Учитывая эту экономическую и структурную основу расизма, важно помнить, что, даже если завтра большинство людей прекратят использовать расистские эпитеты, коренные причины этой проблемы и экономические структуры, создающие почву для расизма, никуда не денутся; мы всё равно будем иметь дело с институциональным расизмом, пагубной и непрерывной экономической и социальной несправедливостью по отношению к «другим» расам, которая, по крайней мере, в США, сохранялась и поддерживались сотнями лет эксплуатации. Точно так же, если бы мы завтра перестали быть сексистами, остался бы системный сексизм, обесценивающий труд женщин и заставляющий их выполнять работу — например, вести хозяйство, — которая служит скрытой субсидией капитализму.
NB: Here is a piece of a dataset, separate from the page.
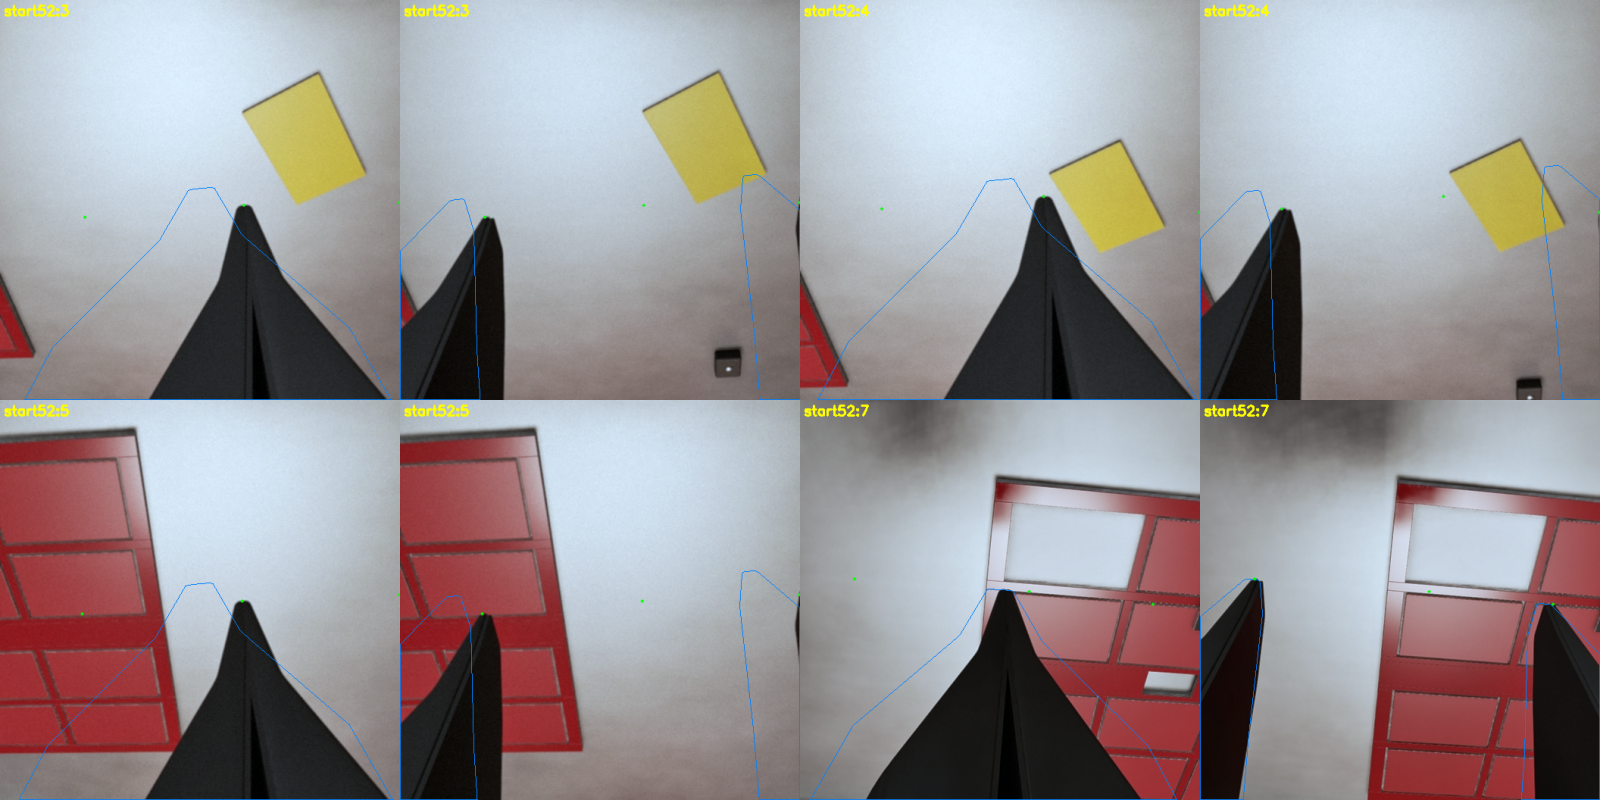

Хотя многие не могут воспринять подобную концепцию, видизм работает точно так же. Будучи не просто предрассудком относительно животных просто потому, что они животные, видизм вплетён в наши духовные, социальные и экономические механизмы и воспроизводится благодаря их взаимодействию — это структурный аспект нашего политико-экономического уклада. Используя трёхсоставную теорию Ниберта, даже с помощью элементарного анализа положения животных в нашей жизни, культуре и экономике можно обнаружить, что они угнетены. В силу первой части теории Ниберта о том, что поддержание угнетения основано на экономической эксплуатации или конкуренции, становится ясно, что мы используем животных ради собственных целей, интересов и вкусов. Мы в прямом смысле потребляем тела животных — в качестве еды, но мы также эксплуатируем их как фабрики по производству молока, яиц и прочих продуктов; мы носим их шкуры и мех; мы ставим на них медицинские и научные эксперименты; и мы используем их для нашего собственного развлечения и общения. Животные даже сыграли непосредственную роль в развитии промышленного капитализма, выступая в качестве нашей движимой собственности, рабов — в связи с чем они должны рассматриваться как часть рабочего класса [16]. Как я написал в III главе, животные — по закону просто собственность, и именно этот статус позволяет нам продолжать эксплуатировать их. Это всего лишь традиция, пристрастие и выгода.